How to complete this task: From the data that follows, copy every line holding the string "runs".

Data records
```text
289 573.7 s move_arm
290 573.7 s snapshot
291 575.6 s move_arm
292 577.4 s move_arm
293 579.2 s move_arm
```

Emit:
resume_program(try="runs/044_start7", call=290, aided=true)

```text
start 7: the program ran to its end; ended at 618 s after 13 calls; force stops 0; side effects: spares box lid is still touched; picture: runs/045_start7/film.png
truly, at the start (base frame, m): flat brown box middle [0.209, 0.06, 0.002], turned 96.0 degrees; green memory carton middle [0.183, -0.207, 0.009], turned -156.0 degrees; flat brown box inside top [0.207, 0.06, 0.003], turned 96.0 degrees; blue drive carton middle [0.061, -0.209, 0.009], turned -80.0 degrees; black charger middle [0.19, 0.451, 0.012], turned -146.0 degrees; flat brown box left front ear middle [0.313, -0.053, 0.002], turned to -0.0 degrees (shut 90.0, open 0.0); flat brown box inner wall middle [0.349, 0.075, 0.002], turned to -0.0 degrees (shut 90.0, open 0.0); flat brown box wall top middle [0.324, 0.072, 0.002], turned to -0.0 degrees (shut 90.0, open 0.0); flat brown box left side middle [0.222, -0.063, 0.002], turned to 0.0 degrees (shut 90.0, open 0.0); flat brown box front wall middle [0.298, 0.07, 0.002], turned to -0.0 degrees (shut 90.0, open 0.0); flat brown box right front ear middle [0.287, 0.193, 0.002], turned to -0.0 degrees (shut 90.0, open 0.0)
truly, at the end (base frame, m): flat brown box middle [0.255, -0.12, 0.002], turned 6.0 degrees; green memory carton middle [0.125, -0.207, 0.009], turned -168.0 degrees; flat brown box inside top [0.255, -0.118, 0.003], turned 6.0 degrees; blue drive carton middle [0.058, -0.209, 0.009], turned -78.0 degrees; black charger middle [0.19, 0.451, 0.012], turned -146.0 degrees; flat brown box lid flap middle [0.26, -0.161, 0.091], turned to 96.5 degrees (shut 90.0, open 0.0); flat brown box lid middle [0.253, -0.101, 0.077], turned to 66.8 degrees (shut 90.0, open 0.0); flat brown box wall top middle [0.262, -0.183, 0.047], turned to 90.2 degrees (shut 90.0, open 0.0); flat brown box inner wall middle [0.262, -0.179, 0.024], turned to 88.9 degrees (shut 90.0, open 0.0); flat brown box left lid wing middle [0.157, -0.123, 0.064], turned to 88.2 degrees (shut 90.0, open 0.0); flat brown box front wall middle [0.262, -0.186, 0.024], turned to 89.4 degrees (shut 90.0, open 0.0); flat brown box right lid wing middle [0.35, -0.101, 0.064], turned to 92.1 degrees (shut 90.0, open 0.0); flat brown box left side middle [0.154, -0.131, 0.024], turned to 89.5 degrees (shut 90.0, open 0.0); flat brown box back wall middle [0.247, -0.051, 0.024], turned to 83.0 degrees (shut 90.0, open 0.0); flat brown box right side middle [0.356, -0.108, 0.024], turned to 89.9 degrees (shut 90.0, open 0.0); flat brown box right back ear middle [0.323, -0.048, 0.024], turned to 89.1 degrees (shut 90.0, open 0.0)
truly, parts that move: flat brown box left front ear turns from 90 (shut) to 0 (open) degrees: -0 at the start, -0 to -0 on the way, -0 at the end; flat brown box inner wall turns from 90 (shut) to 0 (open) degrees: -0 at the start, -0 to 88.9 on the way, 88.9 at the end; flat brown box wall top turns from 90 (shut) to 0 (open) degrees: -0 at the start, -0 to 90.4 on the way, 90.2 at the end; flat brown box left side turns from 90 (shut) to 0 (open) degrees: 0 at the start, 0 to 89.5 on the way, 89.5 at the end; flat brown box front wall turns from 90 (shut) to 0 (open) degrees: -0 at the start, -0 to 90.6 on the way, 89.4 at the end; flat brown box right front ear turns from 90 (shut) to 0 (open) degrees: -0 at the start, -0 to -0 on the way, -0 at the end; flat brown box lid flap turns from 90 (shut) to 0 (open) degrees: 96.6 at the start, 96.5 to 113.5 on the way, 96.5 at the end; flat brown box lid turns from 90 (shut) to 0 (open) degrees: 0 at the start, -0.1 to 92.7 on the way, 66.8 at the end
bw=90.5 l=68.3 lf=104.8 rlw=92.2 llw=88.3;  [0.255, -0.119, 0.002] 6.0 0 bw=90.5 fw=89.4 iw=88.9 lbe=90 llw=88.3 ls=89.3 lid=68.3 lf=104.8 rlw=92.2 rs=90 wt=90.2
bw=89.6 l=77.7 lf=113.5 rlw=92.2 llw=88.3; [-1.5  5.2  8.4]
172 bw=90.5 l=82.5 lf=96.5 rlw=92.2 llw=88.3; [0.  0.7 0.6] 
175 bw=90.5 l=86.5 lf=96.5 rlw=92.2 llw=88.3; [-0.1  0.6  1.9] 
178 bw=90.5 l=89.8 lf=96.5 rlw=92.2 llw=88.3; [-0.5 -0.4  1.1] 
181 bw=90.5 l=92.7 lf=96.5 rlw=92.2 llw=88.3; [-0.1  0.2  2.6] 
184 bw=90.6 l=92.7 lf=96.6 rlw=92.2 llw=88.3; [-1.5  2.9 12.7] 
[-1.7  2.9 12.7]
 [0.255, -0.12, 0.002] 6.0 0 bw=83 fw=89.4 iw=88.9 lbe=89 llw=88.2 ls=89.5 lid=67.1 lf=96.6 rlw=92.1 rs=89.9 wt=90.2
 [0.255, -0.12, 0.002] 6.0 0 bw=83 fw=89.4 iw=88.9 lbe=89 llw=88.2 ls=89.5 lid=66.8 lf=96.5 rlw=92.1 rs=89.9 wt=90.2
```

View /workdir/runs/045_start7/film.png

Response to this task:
resume_program(try="runs/044_start7", call=290, aided=true)
start 7: the program ran to its end; ended at 618 s after 13 calls; force stops 0; side effects: spares box lid is still touched; picture: runs/045_start7/film.png
View /workdir/runs/045_start7/film.png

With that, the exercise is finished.